Woran Covid-19-Patienten wirklich starben

Woran Covid-19-Patienten wirklich starben
Laut einer kleinen US-Studie sei ein "Zytokinsturm" nicht ausschlaggebend, ob man an Covid-19 stirbt.

Obwohl mittlerweile viele Risikofaktoren wie Geschlecht, Alter, Gebrechlichkeit, Schwangerschaft oder Übergewicht bekannt sind, ist noch immer nicht restlos geklärt, warum manche Menschen an einem schweren und manche an einem milden Verlauf von Covid-19 erkranken.

Eine sehr kleine Studie aus Deutschland untermauerte vergangenes Jahr die Theorie um einen sogenannte Zytokinsturm: Das Immunsystem schießt über das Ziel hinaus und richtet mit dieser übersteigerten Reaktion teilweise größeren Schaden an als das Virus selbst.

Jetzt analysierte eine aktuelle US-Studie die Gesundheitsdaten von 585 Patienten auf der Intensivstation des Northwestern Memorial Hospital in Chicago: Bei allen wurden schwere Lungenentzündungen und Atemversagen diagnostiziert, 190 Patienten waren mit dem Coronavirus infiziert. Und kam zu einer anderen Erkenntnis.

Das Ergebnis: Bakterielle Sekundärinfektionen der Lunge (Lungenentzündung) waren bei Patienten mit Covid-19 extrem häufig und betrafen fast die Hälfte der Patienten, die mechanisch beatmet werden mussten. Wenn diese nicht abklingt, war die bakterielle Sekundärinfektion eine der Hauptursachen für den Tod von Patienten mit Covid-19. Die Wissenschaftler konnten keine Beweise dafür finden, dass Covid-19 einen "Zytokinsturm" verursacht, der zum Tod führt.
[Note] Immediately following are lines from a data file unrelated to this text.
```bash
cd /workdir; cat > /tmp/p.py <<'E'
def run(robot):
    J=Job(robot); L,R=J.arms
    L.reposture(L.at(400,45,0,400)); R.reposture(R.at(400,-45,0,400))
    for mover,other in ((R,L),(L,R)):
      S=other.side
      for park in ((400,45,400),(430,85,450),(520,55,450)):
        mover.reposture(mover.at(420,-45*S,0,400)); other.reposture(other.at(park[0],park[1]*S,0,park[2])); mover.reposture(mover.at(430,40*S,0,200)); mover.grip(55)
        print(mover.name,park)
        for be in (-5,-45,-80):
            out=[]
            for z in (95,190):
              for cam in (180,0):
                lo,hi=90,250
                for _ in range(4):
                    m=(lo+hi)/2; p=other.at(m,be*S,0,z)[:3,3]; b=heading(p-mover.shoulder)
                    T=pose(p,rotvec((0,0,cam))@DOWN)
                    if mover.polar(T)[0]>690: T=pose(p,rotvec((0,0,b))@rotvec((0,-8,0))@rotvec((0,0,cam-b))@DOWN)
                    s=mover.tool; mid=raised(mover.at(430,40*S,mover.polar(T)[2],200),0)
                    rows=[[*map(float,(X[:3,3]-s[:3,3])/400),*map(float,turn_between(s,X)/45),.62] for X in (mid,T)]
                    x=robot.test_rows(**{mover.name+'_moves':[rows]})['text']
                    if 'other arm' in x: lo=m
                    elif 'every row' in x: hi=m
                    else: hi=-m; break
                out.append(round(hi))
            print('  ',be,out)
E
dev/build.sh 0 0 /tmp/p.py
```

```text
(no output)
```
Die Studie wurde kürzlich im Journal of Clinical Investigation veröffentlicht. (Sie können die Studie hier auf Englisch nachlesen.)

Bakterielle Superinfektion

Die Bedeutung der bakteriellen Superinfektion der Lunge als Risikofaktor von Patienten mit Covid-19 wurde bisher unterschätzt, weil die meisten Zentren nicht danach gesucht hätten, so die Studienautoren. "Unsere Studie unterstreicht, wie wichtig es ist, sekundäre bakterielle Lungenentzündungen bei schwerkranken Patienten mit schwerer Lungenentzündung, einschließlich solcher mit Covid-19, zu verhindern, zu suchen und aggressiv zu behandeln", sagt Lungen- und Intensivmediziner Benjamin Singer, Hauptautor der Studie und Professor für Medizin an der Northwestern University Feinberg School of Medicine.

"Diejenigen, die von ihrer sekundären Lungenentzündung geheilt wurden, hatten eine hohe Überlebenswahrscheinlichkeit, während diejenigen, deren Lungenentzündung sich nicht zurückbildete, mit größerer Wahrscheinlichkeit starben", so Singer. "Unsere Daten deuten darauf hin, dass die Sterblichkeit im Zusammenhang mit dem Virus selbst relativ gering ist, dass aber andere Faktoren, die während des Aufenthalts auf der Intensivstation auftreten, wie die sekundäre bakterielle Lungenentzündung, dies ausgleichen."

Die Ergebnisse der Studie würden die Theorie des Zytokinsturms widerlegen, so Singer: "Der Begriff 'Zytokinsturm' bedeutet eine überwältigende Entzündung, die zu Organversagen in der Lunge, den Nieren, dem Gehirn und anderen Organen führt. Wenn der Zytokinsturm die Ursache für die lange Verweildauer wäre, die wir bei Patienten mit Covid-19 beobachten, dann würden wir erwarten, dass häufig Multiorganversagen eintreten würde. Das haben wir aber nicht gesehen."